Teröristin “Anatomisi”

  • GİRİŞ02.04.2015 13:43
  • GÜNCELLEME03.04.2015 08:01

 Ancak cümle kuruluş tarzı ile sahibinin içindeki “Türkiye'nin başı dertten kurtulmasın” niyetini de izhar ediyor. Tarihsel akışa göz attığımızda bu ülkenin başı hiç bir zaman "dert"ten kurtulmadı zaten.

Kurtulması da mümkün değil. Bunu bekleyecek kadar saf değiliz. Çünkü uluslararası çıkarların bu denli kesiştiği ve oynaklaştırdığı bir coğrafyada olup da geleceğe talipseniz ve ufka yönelmişseniz içten, dıştan, dış görünümlü içten ve iç görünümlü dıştan ayağınıza çelme takan, buna teşebbüs eden çok olur. Sosyolojide, siyasette, ekonomide, dış politikada ve iç politikada da temel sütundur bu durum.

Ve “dertler” ister istemez kendi piyasasını/pazarını oluşturur. Asıl çözülmesi gereken ilk mesele bu “dertlerden” beslenen profesyonel piyasa kurtlarının her türlü rant kapılarını kapatacak tedbirleri alıp uygulamaya koymaktır. İkincisi ise bu bataklığa akan insan kaynağının yolunu ortadan kaldırmaktır.

Bu ülkenin 40 yıllık “terör” tecrübesi var. Süreçler, sebepler ve sonuçlar iktisadi, siyasi ve sosyolojik olarak masayla birlikte sahada da didik didik edilerek incelenip analiz edilirse insan aklı çözüm yolunu bulur. Süreçler mutasyona uğrasa bile nitelikli kalabalıklar ile niteliksiz kalabalıkları teröre yönlendiren temel yöntemler ve şablon değişmez. Zira insan fıtratı / tabiatı Hz. Âdem’den (As.) bu yana değişmemiştir.

Modern zamanların post emperyalizminin mirasçıları, “Coğrafyacılar Derneği”nden bu yana atalarından tevarüs eden, avuçlarının içi gibi bildikleri bu coğrafyadaki toplumsal fay hatlarını “deşme” geleneğini bırakmaya niyetli değiller. Çünkü Bölge’nin istikrarının çıkarlarının aleyhine olduğunu “öğrenilmiş çaresizlik” gibi biliyorlar. İkinci Dünya Savaşı’ndan sonra galiplerin apolet üstünlüğü ile kurduğu istikrarsızlıktan ve insan kıyımından beslenen cari bir sistem/düzen var çünkü.

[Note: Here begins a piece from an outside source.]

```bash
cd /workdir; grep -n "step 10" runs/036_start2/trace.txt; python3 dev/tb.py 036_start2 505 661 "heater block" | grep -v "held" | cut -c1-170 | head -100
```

1 Nisan 2015 çok acı bir gündü. Beyinleri, geçen yüzyılda müzeye kaldırılmış bir ideoloji ile yıkanmış (aslında kirletilmiş) iki genç, bir gencin öldürülmesiyle ilgili davayı hızlandırıp çözmeye çalışan ve iki genç evladı olan 46 yaşındaki Savcı Mehmet Selim Kiraz’ı, namertçe şehit ediyor.

Yaşadıklarımız bir akıl tutulmasının neticesi olamaz, olsa olsa akıl zehirlenmesinin bir sonucudur.

Bu yazıda, gençleri teröre götüren sürecin anatomisini çıkarmaya çalışacağız;

Onlarca yıldır yasadışı örgütsel olayların şablonu hiç değişmedi. Sivrilen her A hareketi için onun karşısına anti A özellikleriyle donatılan bir B hareketi yeri ve zamanı geldiğinde etkin biçimde tehdit veya pazarlık unsuru olarak kullanılmak üzere palazlandırılır. Aslına bakarsanız yeterli psiko-sosyal ortamı ve iklimi aşama aşama oluşturduğunuzda, ardından da gübrelediğinizde atılan tohum toprak üstüne mutlaka çıkıp görünür olur ve gittikçe de gürbüzleşir.

Bazen de aynı yöne bakan iki fraksiyon arasında göstermelik rekabetle oynatılır bu “oyun”. Biri devrimci adını alırken öbürü “en devrimci” ile nitelenir. Şuradaki sol'cu olurken oradaki rekabet ettiği “çok solcu”dur. Klasik eylem ve “mücadele” yöntemlerini tatbik etmeyi kendi aralarındaki rekabette yaptıkları “staj”la öğrenirler.

İmrenilecek rol modeller, örnek alınacak yoldaşlar “Devrim Arkadaş”lar vardır çevrenizde. “Vay be! Ne eylem koydu yoldaş”, “Nasıl da geçirdi çuvalı Amerikalı askerin başına...” gaz veren cümleleri damarlarınıza kadar dolaştırılır. Bazen bir arkadaşın çoğu zaman bir kızın ardından öylesine girdiğiniz ve bir-iki hafta takılıp çıkacağınız dernek, dergi, ev siz farkında olmadan örgüt'e evrilmeye başlamıştır.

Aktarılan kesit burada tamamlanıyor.